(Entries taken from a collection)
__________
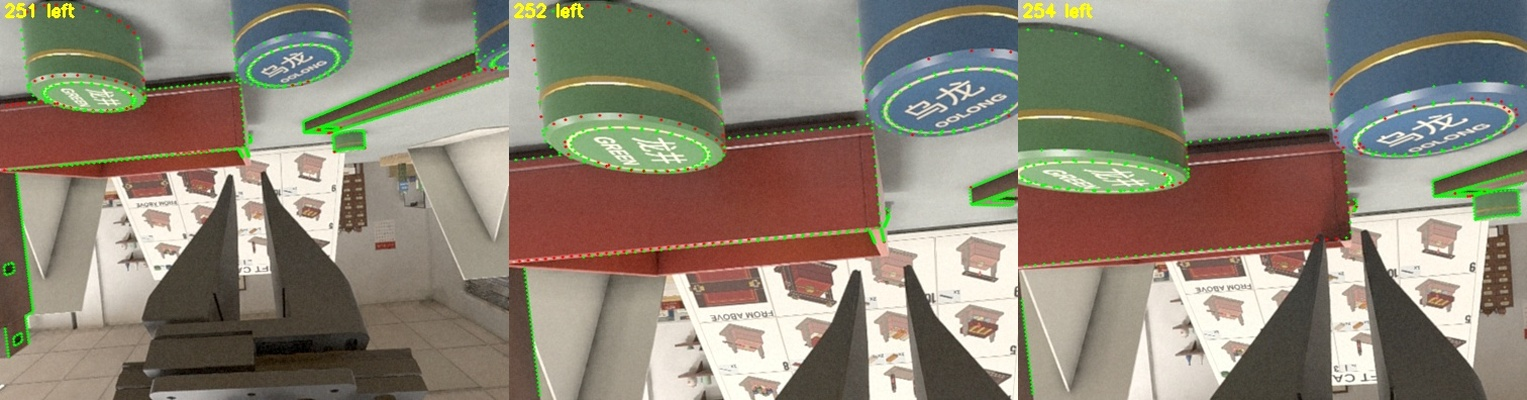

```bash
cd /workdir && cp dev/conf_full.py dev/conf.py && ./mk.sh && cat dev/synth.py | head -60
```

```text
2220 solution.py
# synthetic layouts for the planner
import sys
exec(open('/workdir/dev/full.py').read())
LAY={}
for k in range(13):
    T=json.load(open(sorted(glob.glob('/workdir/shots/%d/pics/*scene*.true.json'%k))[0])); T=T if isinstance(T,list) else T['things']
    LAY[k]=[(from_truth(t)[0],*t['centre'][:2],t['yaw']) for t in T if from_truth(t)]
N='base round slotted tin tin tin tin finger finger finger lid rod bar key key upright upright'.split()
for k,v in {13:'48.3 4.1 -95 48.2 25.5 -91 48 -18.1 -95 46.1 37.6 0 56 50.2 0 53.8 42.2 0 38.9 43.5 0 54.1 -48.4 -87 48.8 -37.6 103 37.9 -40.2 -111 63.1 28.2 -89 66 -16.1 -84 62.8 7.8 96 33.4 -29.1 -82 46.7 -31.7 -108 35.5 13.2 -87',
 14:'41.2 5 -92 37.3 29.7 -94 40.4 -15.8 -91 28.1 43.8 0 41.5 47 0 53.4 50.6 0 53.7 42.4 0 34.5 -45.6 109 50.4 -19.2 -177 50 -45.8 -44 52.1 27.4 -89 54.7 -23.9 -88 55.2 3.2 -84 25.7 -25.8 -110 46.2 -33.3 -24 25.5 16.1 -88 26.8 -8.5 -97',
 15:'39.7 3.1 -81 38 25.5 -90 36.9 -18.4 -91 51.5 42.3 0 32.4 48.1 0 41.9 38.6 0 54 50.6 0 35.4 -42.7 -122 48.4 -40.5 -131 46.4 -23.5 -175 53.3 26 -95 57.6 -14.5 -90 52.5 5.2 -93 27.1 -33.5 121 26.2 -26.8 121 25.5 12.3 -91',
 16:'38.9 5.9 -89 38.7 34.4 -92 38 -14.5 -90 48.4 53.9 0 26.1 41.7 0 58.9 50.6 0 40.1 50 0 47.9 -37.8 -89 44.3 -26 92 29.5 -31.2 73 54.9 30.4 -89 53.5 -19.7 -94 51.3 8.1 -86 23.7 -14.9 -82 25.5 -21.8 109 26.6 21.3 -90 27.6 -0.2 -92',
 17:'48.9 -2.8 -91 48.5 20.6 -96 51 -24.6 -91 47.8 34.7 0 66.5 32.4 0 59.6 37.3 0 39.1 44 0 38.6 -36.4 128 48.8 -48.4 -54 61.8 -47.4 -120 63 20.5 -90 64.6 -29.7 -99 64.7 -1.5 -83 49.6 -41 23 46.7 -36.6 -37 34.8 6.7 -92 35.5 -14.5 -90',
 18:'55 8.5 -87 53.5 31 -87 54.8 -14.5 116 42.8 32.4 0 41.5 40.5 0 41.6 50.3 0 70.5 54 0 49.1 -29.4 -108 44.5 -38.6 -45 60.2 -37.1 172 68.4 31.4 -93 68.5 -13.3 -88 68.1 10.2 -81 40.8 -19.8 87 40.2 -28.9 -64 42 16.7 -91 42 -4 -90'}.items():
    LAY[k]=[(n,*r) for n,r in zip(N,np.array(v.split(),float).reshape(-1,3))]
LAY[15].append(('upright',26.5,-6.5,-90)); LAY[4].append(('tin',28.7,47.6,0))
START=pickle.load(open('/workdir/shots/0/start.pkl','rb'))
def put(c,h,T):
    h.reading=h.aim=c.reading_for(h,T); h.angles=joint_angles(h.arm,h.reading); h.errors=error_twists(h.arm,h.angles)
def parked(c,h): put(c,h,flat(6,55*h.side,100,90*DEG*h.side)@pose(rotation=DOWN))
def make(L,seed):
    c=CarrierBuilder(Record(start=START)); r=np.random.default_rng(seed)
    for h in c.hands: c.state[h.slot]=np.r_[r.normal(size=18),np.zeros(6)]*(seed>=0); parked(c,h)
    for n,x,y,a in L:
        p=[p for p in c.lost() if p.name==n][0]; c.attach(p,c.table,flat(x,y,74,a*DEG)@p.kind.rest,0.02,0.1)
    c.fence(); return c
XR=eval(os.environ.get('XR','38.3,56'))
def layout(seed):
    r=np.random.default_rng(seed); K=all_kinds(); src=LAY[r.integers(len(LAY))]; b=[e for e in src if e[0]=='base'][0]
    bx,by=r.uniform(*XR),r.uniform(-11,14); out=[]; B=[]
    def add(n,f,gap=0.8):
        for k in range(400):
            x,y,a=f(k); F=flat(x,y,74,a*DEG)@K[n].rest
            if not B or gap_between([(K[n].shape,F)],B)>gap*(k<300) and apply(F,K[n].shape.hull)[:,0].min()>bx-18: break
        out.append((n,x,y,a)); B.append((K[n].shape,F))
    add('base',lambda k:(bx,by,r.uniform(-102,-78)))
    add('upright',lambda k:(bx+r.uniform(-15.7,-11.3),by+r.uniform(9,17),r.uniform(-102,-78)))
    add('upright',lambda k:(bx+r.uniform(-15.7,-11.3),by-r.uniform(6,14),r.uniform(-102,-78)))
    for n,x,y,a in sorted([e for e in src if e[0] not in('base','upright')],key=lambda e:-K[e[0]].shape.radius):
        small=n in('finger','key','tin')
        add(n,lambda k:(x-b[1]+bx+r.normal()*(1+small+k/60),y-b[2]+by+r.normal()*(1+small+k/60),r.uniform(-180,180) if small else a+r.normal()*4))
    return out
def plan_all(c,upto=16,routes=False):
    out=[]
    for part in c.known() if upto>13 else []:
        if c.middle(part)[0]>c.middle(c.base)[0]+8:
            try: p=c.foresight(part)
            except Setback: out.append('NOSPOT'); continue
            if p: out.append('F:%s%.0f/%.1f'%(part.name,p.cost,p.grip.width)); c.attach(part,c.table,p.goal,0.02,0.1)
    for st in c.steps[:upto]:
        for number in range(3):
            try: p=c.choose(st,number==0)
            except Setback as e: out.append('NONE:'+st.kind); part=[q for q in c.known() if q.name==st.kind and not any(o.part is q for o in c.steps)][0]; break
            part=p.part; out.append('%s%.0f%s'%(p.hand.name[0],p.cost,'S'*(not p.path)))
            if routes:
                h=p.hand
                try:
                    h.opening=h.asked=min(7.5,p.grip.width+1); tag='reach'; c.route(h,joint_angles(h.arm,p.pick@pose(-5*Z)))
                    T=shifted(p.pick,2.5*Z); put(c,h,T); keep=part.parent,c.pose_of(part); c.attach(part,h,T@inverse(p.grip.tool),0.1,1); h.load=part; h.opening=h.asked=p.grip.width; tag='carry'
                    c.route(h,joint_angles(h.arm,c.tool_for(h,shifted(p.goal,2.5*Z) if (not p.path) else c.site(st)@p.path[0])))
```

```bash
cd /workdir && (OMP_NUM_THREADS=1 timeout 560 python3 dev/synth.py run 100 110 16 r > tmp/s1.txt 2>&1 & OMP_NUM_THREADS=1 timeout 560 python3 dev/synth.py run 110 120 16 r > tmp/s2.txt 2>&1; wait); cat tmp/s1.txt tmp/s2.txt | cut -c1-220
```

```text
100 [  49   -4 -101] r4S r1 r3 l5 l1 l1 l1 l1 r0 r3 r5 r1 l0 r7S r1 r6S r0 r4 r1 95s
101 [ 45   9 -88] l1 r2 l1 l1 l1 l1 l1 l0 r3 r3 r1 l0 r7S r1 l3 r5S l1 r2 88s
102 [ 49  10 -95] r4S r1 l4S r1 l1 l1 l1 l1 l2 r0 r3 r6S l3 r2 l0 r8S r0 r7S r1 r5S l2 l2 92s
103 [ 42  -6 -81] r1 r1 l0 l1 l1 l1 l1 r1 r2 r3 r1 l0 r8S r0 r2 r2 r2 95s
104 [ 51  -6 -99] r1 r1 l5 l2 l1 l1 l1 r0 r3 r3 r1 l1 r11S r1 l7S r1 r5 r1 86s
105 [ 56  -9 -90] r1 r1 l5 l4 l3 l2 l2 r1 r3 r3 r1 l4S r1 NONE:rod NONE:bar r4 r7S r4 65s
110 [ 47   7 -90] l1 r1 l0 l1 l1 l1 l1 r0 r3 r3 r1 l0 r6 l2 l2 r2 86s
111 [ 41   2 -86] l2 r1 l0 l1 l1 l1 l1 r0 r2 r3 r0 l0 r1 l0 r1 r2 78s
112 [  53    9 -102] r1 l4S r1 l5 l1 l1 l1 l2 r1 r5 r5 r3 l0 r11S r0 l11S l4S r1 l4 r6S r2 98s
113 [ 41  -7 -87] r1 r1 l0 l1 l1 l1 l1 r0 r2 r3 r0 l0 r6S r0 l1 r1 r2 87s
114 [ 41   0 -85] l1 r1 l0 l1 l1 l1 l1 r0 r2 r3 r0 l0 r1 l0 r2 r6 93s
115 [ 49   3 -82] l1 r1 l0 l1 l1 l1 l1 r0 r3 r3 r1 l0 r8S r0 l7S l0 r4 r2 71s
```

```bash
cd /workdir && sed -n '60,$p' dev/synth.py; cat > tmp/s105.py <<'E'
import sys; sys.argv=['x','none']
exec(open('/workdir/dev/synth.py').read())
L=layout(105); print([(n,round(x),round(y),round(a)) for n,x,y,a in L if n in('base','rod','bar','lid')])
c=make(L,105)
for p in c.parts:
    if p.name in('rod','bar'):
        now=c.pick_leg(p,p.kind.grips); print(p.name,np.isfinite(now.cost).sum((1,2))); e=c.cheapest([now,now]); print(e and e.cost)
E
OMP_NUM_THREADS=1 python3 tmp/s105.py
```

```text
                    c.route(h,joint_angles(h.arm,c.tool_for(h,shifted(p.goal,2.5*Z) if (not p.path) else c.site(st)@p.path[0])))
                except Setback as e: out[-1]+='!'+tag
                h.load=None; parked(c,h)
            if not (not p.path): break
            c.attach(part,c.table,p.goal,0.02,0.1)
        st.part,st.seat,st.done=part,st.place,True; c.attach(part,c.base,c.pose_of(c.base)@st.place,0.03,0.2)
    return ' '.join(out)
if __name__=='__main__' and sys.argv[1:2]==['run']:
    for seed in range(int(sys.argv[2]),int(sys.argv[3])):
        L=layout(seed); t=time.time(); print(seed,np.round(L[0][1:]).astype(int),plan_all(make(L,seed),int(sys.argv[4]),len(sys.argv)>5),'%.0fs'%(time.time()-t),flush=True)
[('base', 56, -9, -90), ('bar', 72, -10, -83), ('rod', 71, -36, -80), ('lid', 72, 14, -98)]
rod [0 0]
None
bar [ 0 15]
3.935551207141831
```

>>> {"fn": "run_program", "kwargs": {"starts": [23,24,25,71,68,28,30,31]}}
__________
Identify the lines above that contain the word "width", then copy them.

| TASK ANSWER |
            if p: out.append('F:%s%.0f/%.1f'%(part.name,p.cost,p.grip.width)); c.attach(part,c.table,p.goal,0.02,0.1)
                    h.opening=h.asked=min(7.5,p.grip.width+1); tag='reach'; c.route(h,joint_angles(h.arm,p.pick@pose(-5*Z)))
                    T=shifted(p.pick,2.5*Z); put(c,h,T); keep=part.parent,c.pose_of(part); c.attach(part,h,T@inverse(p.grip.tool),0.1,1); h.load=part; h.opening=h.asked=p.grip.width; tag='carry'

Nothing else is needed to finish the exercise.